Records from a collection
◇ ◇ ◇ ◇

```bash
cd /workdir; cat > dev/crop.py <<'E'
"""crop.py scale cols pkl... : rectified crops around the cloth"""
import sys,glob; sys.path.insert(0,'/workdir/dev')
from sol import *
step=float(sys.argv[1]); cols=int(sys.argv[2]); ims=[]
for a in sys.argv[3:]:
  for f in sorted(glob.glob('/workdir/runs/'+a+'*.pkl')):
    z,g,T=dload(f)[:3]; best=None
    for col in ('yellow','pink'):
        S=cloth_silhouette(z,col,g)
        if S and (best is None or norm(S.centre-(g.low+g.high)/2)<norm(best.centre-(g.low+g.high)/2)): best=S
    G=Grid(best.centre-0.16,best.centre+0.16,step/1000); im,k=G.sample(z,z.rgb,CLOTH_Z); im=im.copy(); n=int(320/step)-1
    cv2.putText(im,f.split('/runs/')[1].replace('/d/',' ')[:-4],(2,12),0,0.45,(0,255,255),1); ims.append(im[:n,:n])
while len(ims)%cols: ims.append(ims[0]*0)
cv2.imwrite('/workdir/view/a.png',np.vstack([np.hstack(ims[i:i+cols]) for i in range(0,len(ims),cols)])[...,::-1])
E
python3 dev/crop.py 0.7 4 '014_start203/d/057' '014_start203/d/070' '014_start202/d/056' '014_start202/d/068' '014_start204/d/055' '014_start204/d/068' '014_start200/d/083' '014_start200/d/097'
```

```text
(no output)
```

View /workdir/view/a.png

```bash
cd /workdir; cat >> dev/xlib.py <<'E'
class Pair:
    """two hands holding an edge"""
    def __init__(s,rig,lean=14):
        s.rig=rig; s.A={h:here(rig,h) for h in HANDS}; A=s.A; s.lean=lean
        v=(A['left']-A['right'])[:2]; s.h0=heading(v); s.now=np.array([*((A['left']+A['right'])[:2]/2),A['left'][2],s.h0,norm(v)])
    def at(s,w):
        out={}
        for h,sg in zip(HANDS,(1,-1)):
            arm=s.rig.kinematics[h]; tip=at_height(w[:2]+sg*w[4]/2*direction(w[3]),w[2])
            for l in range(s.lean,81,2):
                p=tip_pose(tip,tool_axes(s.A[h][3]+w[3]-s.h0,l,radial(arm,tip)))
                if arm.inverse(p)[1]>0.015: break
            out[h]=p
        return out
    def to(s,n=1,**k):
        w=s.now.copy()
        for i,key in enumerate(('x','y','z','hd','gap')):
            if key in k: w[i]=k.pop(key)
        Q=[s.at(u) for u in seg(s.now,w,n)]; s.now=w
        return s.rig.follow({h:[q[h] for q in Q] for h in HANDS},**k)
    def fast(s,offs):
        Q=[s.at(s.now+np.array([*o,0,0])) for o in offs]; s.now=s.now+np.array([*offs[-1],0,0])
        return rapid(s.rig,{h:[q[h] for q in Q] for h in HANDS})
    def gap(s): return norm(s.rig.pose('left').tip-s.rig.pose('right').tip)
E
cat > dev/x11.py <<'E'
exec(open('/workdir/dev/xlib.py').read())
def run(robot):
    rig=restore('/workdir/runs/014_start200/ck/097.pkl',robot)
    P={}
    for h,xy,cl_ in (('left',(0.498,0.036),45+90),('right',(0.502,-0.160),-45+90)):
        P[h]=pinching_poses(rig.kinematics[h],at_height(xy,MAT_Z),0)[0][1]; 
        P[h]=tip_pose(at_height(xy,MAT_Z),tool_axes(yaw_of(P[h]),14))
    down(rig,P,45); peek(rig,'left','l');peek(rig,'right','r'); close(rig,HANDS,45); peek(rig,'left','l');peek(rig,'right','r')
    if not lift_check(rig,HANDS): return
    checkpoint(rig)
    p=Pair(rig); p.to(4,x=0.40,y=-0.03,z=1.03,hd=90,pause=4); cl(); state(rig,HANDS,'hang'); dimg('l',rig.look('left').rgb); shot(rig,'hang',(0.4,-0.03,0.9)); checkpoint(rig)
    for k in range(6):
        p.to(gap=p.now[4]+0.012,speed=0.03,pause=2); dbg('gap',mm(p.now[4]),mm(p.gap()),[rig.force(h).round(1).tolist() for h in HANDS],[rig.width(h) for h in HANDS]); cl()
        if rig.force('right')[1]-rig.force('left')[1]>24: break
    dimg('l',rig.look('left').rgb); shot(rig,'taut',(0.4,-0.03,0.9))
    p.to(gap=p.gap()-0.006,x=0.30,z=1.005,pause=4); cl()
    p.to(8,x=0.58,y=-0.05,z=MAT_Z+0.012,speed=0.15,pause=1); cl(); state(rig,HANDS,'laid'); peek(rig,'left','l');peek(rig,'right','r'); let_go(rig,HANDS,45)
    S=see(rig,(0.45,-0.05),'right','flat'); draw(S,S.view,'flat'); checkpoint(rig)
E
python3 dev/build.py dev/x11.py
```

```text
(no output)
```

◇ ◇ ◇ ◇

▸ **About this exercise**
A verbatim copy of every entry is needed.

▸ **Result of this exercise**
```bash
cd /workdir; cat > dev/crop.py <<'E'
"""crop.py scale cols pkl... : rectified crops around the cloth"""
import sys,glob; sys.path.insert(0,'/workdir/dev')
from sol import *
step=float(sys.argv[1]); cols=int(sys.argv[2]); ims=[]
for a in sys.argv[3:]:
  for f in sorted(glob.glob('/workdir/runs/'+a+'*.pkl')):
    z,g,T=dload(f)[:3]; best=None
    for col in ('yellow','pink'):
        S=cloth_silhouette(z,col,g)
        if S and (best is None or norm(S.centre-(g.low+g.high)/2)<norm(best.centre-(g.low+g.high)/2)): best=S
    G=Grid(best.centre-0.16,best.centre+0.16,step/1000); im,k=G.sample(z,z.rgb,CLOTH_Z); im=im.copy(); n=int(320/step)-1
    cv2.putText(im,f.split('/runs/')[1].replace('/d/',' ')[:-4],(2,12),0,0.45,(0,255,255),1); ims.append(im[:n,:n])
while len(ims)%cols: ims.append(ims[0]*0)
cv2.imwrite('/workdir/view/a.png',np.vstack([np.hstack(ims[i:i+cols]) for i in range(0,len(ims),cols)])[...,::-1])
E
python3 dev/crop.py 0.7 4 '014_start203/d/057' '014_start203/d/070' '014_start202/d/056' '014_start202/d/068' '014_start204/d/055' '014_start204/d/068' '014_start200/d/083' '014_start200/d/097'
```

```text
(no output)
```

View /workdir/view/a.png

```bash
cd /workdir; cat >> dev/xlib.py <<'E'
class Pair:
    """two hands holding an edge"""
    def __init__(s,rig,lean=14):
        s.rig=rig; s.A={h:here(rig,h) for h in HANDS}; A=s.A; s.lean=lean
        v=(A['left']-A['right'])[:2]; s.h0=heading(v); s.now=np.array([*((A['left']+A['right'])[:2]/2),A['left'][2],s.h0,norm(v)])
    def at(s,w):
        out={}
        for h,sg in zip(HANDS,(1,-1)):
            arm=s.rig.kinematics[h]; tip=at_height(w[:2]+sg*w[4]/2*direction(w[3]),w[2])
            for l in range(s.lean,81,2):
                p=tip_pose(tip,tool_axes(s.A[h][3]+w[3]-s.h0,l,radial(arm,tip)))
                if arm.inverse(p)[1]>0.015: break
            out[h]=p
        return out
    def to(s,n=1,**k):
        w=s.now.copy()
        for i,key in enumerate(('x','y','z','hd','gap')):
            if key in k: w[i]=k.pop(key)
        Q=[s.at(u) for u in seg(s.now,w,n)]; s.now=w
        return s.rig.follow({h:[q[h] for q in Q] for h in HANDS},**k)
    def fast(s,offs):
        Q=[s.at(s.now+np.array([*o,0,0])) for o in offs]; s.now=s.now+np.array([*offs[-1],0,0])
        return rapid(s.rig,{h:[q[h] for q in Q] for h in HANDS})
    def gap(s): return norm(s.rig.pose('left').tip-s.rig.pose('right').tip)
E
cat > dev/x11.py <<'E'
exec(open('/workdir/dev/xlib.py').read())
def run(robot):
    rig=restore('/workdir/runs/014_start200/ck/097.pkl',robot)
    P={}
    for h,xy,cl_ in (('left',(0.498,0.036),45+90),('right',(0.502,-0.160),-45+90)):
        P[h]=pinching_poses(rig.kinematics[h],at_height(xy,MAT_Z),0)[0][1]; 
        P[h]=tip_pose(at_height(xy,MAT_Z),tool_axes(yaw_of(P[h]),14))
    down(rig,P,45); peek(rig,'left','l');peek(rig,'right','r'); close(rig,HANDS,45); peek(rig,'left','l');peek(rig,'right','r')
    if not lift_check(rig,HANDS): return
    checkpoint(rig)
    p=Pair(rig); p.to(4,x=0.40,y=-0.03,z=1.03,hd=90,pause=4); cl(); state(rig,HANDS,'hang'); dimg('l',rig.look('left').rgb); shot(rig,'hang',(0.4,-0.03,0.9)); checkpoint(rig)
    for k in range(6):
        p.to(gap=p.now[4]+0.012,speed=0.03,pause=2); dbg('gap',mm(p.now[4]),mm(p.gap()),[rig.force(h).round(1).tolist() for h in HANDS],[rig.width(h) for h in HANDS]); cl()
        if rig.force('right')[1]-rig.force('left')[1]>24: break
    dimg('l',rig.look('left').rgb); shot(rig,'taut',(0.4,-0.03,0.9))
    p.to(gap=p.gap()-0.006,x=0.30,z=1.005,pause=4); cl()
    p.to(8,x=0.58,y=-0.05,z=MAT_Z+0.012,speed=0.15,pause=1); cl(); state(rig,HANDS,'laid'); peek(rig,'left','l');peek(rig,'right','r'); let_go(rig,HANDS,45)
    S=see(rig,(0.45,-0.05),'right','flat'); draw(S,S.view,'flat'); checkpoint(rig)
E
python3 dev/build.py dev/x11.py
```

```text
(no output)
```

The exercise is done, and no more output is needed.